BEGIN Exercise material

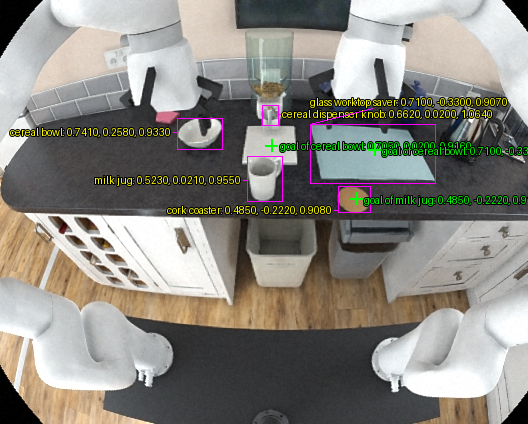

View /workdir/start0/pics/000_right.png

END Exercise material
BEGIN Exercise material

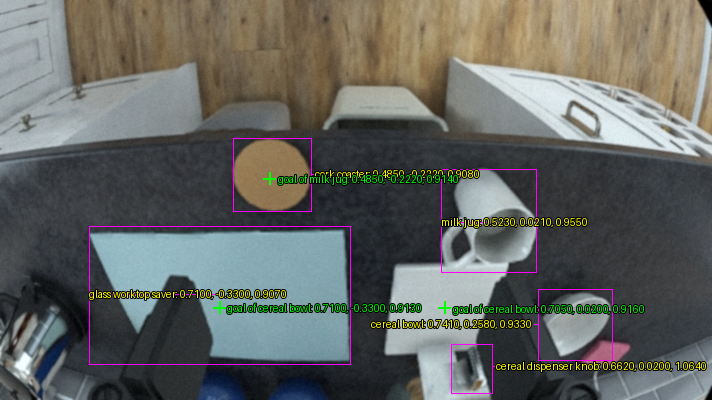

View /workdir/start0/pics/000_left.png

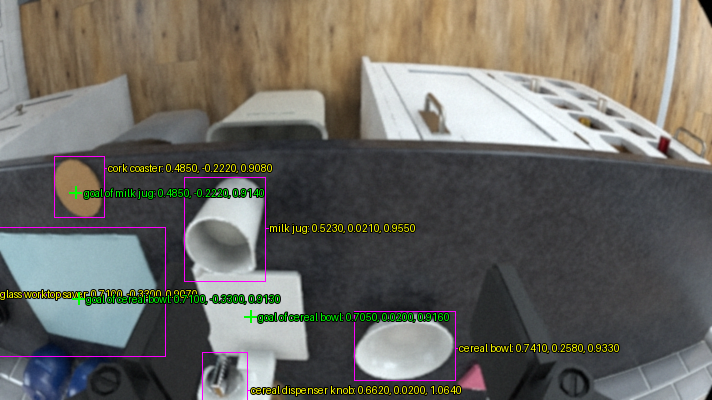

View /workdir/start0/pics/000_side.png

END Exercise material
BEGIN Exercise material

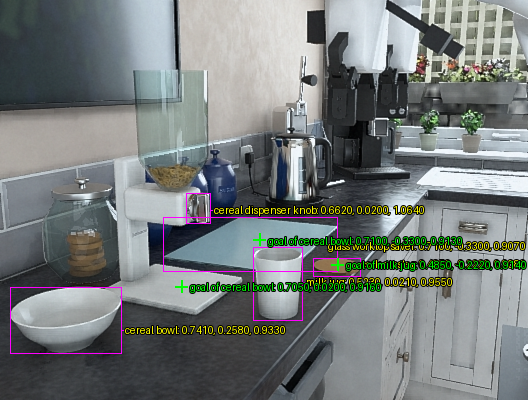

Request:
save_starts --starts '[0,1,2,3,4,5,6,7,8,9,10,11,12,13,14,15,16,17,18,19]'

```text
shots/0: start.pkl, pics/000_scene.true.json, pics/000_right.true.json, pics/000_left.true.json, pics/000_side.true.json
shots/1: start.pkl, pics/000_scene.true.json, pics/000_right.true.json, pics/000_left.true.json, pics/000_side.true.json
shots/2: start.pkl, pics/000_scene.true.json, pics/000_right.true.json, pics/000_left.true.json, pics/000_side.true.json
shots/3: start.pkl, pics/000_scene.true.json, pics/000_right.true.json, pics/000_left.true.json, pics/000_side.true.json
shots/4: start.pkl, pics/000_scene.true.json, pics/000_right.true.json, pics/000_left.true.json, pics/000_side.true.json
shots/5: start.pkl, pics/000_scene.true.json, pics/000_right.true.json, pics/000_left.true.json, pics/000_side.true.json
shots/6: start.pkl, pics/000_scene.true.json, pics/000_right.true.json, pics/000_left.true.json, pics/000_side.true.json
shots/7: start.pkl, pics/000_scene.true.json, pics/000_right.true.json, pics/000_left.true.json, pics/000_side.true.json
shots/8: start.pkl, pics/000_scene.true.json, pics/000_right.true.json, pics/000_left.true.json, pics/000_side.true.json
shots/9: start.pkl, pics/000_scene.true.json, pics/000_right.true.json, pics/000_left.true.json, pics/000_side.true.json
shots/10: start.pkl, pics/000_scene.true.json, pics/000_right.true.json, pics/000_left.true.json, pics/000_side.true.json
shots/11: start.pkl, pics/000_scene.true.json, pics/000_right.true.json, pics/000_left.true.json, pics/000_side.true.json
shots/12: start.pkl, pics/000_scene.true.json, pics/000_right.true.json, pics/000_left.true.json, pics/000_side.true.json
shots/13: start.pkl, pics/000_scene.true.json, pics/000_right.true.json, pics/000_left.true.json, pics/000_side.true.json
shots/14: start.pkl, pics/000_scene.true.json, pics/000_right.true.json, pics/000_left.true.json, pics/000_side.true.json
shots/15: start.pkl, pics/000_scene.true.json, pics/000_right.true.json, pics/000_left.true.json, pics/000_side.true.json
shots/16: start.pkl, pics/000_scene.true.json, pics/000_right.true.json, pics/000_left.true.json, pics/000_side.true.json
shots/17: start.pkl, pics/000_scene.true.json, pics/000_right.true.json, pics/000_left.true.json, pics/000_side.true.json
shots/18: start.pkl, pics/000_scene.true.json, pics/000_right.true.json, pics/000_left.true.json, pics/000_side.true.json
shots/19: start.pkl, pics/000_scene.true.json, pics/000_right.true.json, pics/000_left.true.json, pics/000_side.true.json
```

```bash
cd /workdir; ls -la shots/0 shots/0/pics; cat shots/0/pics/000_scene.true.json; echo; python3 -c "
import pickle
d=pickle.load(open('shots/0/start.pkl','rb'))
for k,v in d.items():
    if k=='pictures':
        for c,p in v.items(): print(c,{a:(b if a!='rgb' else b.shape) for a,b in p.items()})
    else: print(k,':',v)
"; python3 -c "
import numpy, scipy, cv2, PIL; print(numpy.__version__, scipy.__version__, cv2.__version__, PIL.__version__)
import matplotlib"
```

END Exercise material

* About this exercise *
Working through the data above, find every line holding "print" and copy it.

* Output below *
        for c,p in v.items(): print(c,{a:(b if a!='rgb' else b.shape) for a,b in p.items()})
    else: print(k,':',v)
import numpy, scipy, cv2, PIL; print(numpy.__version__, scipy.__version__, cv2.__version__, PIL.__version__)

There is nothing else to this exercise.